Uma marroquina que nunca se achou bonita abriu-me a porta de casa. Escondia o seu corpo dentro da roupa larga, de um lenço no cabelo, do nó cego dos seus braços e por trás de palavras que a mascaravam de sorrisos ténues. A sua arma são os olhos, grandes e negros, que se movem para qualquer lugar onde surja ruído com a astúcia felina que até hoje só conheci em mulheres. Quando não há ruído, as íris atravessam-nos de um lado ao outro do corpo, despindo-nos a alma e revelando o que pensamos. E foi assim que ela me adivinhou, fechando ainda mais os braços de forma a esconder os seios. Para mim, por trás de uns braços em nó cego há sempre uma amargura qualquer.

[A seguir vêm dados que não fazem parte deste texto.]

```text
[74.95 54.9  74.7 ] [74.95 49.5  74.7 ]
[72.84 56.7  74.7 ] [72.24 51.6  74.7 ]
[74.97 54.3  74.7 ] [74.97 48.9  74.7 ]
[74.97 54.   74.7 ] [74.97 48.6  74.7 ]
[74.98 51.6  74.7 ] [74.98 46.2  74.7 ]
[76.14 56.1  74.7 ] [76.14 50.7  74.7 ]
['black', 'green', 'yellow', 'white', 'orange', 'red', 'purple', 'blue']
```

A Raquel sorriu-lhe, como se um sorriso pudesse ser uma primeira ponte entre duas pessoas. E pode mesmo, pelo menos às vezes. A casa é uma mistura de aguarelas negras e das suas cores cativas, e eu dei um passo atrás escondendo-me numa mancha de negritude da mesma forma que um camaleão se esconde mudando a cor da pele. Mantive-me assim enquanto elas falavam sem eu entender o que diziam e até ela desfazer o seu nó. Quando o fez, o seu primeiro gesto com a mão direita foi pedir-me para me aproximar. E foi assim que conheci Fedoua, uma mulher que não se acha bonita.
Foi ela quem me disse, num tom de voz que eu entendi como se fosse um aviso, que uma grande parte da população de Marrocos olharia para mim e para a Raquel como se fossemos uma nascente de dinheiro. E avisou bem. Esse é, aliás, o lado mais feio do país, porque a busca do dinheiro dos turistas se disfarça duma simpatia e afabilidade hipócritas. Nas medinas de Fès e de Marraquexe, o que não falta são pessoas que acham que tudo tem um preço, até a simples indicação de um lugar. Entre muitos exemplos, um rapaz ofereceu-se para nos levar ao palácio Al Badi e fez com que nos perdêssemos naquele formigueiro excitado que é a cidade. Depois pediu-nos dinheiro para nos tirar dali. No nosso caso teve azar, que o mandei em bom português ir à mãe dele e saí dali sozinho, mas é nitidamente alguém habituado a ter sucesso a enganar estrangeiros. Exemplos deste sucedem-se minuto a minuto, e quem lá for tem que ir preparado para isso. Mas é injusto dizer que Marrocos é só isso, principalmente para os que não são isso.
Visitei Fès e Marraquexe (com passagens por Tanger, Rabat e Casablanca). Fès é sem dúvida a cidade mais interessante, tanto por ter poucos turistas como por ter a maior medina do norte de África (6000 quilómetros num labirinto medieval incrível), mas dentro dessa magia medieval está o choque cultural. Eu não acho que tudo deva ser aceite por questões culturais, e não gosto de ver cidades onde milhares de pessoas são anuladas perante a sociedade apenas por uma questão de género. Resumindo, não gosto de ver mulheres tapadas com temperaturas acima dos quarenta graus nem gosto do véu islâmico. Fedoua também não gosta, mas abana os ombros quando discutimos o assunto como se não encontrasse de facto uma explicação para o assunto.
A explicação encontrei-a em Imran, um amigo muçulmano que me recebeu com muito boa vontade em Casablanca. Concorda que as mulheres andem tapadas para que a sua beleza pertença apenas ao marido, acha que eu sou um homem muito bom porque aceitei namorar uma mulher divorciada (o facto de eu ser um homem divorciado já não lhe faz confusão nenhuma), segundo ele com pouco valor mesmo por isso, e que ainda por cima trabalha e quer ser financeiramente independente. Imran interrompeu uma tarde de praia para nos ir buscar à estação Casa Voyageurs, mostrou-nos quase toda a cidade no pouco tempo que tínhamos para a visitar, deu-nos dormida e comida nas suas modestas instalações e ainda nos pediu desculpa por não ter melhor. É das melhores pessoas que já conheci na vida, mas... e há sempre um "mas".
Visitei Fès, Rabat, Casablanca e Marraquexe. Marrocos é provavelmente uma das viagens mais fascinantes que já fiz e mesmo assim um país onde eu não queria viver.